Wie und warum bist du Kostümdesignerin geworden? 

WIE ist schwierig zu beantworten. Letztendlich war es Zufall, am richtigen Ort zum richtigen Zeitpunkt in Berlin nach der Wende zu sein, nach meiner langen Asienreise. Eine immense Aufbruchstimmung durfte ich in Berlin miterleben. Keiner wusste, wo's lang geht und wohin es führt. Offen für alles – Hauptsache, wir konnten unsere Kreativität ausleben! Noch heute habe ich sehr enge Freundschaften von damals, die mich auf meinem Weg begleiten und mich geprägt haben.
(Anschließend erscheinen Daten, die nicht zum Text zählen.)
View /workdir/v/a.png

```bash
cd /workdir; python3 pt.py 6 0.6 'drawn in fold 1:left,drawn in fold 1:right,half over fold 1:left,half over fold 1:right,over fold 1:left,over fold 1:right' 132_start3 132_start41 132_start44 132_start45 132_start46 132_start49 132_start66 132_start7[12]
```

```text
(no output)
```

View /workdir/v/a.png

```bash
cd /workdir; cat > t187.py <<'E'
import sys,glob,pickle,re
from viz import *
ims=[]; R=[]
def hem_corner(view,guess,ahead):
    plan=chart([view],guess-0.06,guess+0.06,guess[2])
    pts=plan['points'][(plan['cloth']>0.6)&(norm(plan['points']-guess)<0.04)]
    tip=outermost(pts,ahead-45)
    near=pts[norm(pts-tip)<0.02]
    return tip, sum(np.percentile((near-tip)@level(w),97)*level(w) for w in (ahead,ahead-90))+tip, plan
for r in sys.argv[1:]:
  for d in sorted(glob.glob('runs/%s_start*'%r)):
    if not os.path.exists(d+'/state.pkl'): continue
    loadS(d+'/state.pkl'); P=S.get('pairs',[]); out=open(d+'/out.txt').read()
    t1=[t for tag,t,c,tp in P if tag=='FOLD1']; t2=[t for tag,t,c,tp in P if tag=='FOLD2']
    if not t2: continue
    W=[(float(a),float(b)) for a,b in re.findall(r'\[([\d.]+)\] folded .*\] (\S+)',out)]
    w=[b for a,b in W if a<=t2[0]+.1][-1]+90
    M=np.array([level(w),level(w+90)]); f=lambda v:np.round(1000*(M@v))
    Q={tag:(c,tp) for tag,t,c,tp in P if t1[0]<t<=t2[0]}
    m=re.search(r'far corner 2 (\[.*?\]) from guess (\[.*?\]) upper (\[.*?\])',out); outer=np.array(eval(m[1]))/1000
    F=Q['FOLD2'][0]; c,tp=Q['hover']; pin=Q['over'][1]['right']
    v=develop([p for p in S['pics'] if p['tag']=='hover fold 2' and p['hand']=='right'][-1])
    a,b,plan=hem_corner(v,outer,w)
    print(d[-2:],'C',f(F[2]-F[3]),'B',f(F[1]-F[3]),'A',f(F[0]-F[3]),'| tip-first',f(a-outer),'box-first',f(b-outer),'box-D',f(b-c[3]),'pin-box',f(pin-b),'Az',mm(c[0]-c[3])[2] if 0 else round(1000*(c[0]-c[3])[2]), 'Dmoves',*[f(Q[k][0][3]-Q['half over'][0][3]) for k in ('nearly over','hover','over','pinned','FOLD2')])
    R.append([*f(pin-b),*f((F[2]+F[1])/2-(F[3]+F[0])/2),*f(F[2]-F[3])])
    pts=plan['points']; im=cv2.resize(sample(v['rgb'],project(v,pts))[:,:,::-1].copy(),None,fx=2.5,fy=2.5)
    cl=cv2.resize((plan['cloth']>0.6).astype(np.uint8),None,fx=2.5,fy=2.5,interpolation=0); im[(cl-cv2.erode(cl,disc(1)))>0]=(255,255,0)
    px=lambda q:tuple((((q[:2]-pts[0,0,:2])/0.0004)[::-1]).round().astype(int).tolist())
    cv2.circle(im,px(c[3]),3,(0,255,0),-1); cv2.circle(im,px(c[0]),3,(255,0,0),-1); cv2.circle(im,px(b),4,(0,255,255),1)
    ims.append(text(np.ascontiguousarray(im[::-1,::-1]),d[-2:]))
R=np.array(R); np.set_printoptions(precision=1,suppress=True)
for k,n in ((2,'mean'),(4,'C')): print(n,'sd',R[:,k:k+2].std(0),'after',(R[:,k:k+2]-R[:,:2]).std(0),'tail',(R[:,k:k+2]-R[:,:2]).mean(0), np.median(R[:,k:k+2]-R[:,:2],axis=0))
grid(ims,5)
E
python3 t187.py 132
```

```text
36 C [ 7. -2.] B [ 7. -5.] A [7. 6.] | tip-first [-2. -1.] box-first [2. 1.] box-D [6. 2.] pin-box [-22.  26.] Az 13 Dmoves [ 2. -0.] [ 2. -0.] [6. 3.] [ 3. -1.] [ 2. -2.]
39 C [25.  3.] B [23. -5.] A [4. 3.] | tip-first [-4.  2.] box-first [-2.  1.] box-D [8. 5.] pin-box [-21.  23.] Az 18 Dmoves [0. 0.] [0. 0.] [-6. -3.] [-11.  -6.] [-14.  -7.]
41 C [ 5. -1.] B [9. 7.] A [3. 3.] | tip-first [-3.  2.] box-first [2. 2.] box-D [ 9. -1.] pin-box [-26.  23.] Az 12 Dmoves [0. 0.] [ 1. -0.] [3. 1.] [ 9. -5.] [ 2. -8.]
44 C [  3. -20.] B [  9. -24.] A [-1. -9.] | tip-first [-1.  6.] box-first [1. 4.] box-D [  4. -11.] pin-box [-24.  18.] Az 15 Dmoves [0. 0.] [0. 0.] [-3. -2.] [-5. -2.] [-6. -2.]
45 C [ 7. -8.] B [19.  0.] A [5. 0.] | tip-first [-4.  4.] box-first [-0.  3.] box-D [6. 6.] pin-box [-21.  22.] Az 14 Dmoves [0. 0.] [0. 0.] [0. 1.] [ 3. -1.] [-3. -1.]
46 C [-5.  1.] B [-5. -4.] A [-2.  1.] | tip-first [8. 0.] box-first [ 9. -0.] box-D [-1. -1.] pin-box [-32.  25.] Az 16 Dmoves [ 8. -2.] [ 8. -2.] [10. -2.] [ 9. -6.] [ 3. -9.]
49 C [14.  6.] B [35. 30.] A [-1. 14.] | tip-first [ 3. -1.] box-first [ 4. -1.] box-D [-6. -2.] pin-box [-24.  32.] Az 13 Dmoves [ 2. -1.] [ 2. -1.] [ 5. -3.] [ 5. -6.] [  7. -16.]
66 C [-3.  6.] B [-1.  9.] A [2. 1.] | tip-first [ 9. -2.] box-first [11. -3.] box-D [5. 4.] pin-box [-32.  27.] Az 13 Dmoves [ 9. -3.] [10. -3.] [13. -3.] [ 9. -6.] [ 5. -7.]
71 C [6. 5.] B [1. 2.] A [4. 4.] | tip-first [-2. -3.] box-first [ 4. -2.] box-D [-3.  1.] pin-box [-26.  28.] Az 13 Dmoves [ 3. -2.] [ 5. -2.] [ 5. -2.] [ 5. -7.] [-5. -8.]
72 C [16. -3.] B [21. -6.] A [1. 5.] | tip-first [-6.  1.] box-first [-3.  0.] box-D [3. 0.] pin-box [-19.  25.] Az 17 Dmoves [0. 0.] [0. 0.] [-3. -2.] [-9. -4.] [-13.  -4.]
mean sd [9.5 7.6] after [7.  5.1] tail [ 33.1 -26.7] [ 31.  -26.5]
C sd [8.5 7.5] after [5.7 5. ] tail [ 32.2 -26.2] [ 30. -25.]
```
WARUM ist sicher einfacher zu beantworten: Ich habe eine Affinität zu Textilien, deren Stofflichkeit, Strukturen und farbliche Nuancen. Entsprechend können diese am Körper die Silhouette und die Figur in ihrer Rolle unterstützen. Dazu habe ich auch immer eine Vision für das ganze Bild und kann mich sehr gut in Menschen und Rollen hineinversetzen. Ich liebe die kreative Zusammenarbeit mit Schauspieler:innen und Regisseur:innen im Moment der Anproben, um das Kostümbild auf den Punkt zu bringen.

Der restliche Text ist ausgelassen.